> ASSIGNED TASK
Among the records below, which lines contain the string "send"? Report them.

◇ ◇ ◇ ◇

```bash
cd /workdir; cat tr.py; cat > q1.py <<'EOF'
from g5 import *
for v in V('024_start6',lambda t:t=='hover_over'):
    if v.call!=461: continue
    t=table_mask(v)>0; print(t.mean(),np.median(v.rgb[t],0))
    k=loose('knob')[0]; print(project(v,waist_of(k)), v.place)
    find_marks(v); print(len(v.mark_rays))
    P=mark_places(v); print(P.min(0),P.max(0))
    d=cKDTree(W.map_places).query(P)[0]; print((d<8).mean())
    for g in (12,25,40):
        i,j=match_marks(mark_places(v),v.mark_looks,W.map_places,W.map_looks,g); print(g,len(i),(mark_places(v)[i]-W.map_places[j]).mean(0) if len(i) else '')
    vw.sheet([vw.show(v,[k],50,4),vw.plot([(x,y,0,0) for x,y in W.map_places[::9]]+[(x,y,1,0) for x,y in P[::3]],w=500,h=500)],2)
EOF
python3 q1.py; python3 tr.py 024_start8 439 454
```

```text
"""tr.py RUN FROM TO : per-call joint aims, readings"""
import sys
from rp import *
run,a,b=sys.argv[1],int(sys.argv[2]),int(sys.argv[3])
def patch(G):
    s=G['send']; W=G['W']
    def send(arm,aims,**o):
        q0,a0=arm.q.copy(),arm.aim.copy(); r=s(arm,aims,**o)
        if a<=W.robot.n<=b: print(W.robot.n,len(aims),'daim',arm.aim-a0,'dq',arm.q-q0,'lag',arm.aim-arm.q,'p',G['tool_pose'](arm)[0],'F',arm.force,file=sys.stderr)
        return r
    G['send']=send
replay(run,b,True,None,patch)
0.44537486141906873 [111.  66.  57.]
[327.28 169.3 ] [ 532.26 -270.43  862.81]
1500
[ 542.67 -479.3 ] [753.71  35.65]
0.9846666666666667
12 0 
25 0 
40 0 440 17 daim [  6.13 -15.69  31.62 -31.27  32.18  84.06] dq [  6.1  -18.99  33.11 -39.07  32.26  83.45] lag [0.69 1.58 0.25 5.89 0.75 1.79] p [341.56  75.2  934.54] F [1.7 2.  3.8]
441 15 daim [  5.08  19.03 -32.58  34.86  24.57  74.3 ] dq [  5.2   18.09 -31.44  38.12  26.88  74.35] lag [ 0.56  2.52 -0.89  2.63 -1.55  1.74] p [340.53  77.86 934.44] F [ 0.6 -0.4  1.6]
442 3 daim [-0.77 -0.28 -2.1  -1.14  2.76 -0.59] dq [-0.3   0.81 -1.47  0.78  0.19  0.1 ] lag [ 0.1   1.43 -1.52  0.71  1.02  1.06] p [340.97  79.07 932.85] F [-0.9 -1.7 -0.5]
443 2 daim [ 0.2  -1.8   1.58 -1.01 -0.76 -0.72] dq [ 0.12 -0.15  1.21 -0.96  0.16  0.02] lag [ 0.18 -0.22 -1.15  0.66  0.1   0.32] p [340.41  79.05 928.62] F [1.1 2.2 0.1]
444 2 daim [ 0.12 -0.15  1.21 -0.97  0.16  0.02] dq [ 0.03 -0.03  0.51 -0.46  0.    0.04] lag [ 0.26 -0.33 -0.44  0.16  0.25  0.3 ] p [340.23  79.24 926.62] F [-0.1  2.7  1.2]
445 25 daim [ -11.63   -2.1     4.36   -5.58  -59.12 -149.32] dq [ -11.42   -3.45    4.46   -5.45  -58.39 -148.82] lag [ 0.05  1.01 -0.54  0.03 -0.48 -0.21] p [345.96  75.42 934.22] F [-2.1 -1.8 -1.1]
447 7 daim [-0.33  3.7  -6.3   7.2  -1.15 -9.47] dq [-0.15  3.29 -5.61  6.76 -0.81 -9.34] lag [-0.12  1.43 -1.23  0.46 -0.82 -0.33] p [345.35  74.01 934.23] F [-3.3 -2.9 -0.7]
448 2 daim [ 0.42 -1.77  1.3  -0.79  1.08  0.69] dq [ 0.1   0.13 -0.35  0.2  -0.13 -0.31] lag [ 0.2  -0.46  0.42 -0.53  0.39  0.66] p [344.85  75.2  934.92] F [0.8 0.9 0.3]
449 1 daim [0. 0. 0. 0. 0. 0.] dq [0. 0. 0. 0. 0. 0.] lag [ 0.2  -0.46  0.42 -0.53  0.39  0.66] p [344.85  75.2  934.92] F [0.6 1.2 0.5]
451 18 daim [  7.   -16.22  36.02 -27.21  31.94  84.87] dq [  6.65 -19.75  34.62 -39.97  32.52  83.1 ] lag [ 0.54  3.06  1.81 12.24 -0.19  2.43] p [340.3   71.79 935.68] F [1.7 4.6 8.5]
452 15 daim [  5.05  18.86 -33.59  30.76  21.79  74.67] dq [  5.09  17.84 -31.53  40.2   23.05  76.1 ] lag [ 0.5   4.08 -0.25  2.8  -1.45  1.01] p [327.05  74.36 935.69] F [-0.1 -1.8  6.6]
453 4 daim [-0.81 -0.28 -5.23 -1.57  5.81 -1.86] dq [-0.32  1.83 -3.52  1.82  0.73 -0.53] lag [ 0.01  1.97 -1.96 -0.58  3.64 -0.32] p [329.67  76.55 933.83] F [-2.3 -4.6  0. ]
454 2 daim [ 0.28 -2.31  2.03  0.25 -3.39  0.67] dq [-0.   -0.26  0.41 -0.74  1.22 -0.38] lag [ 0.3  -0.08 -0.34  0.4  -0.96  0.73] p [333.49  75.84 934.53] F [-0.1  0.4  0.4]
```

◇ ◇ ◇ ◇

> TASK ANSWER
    s=G['send']; W=G['W']
    def send(arm,aims,**o):
    G['send']=send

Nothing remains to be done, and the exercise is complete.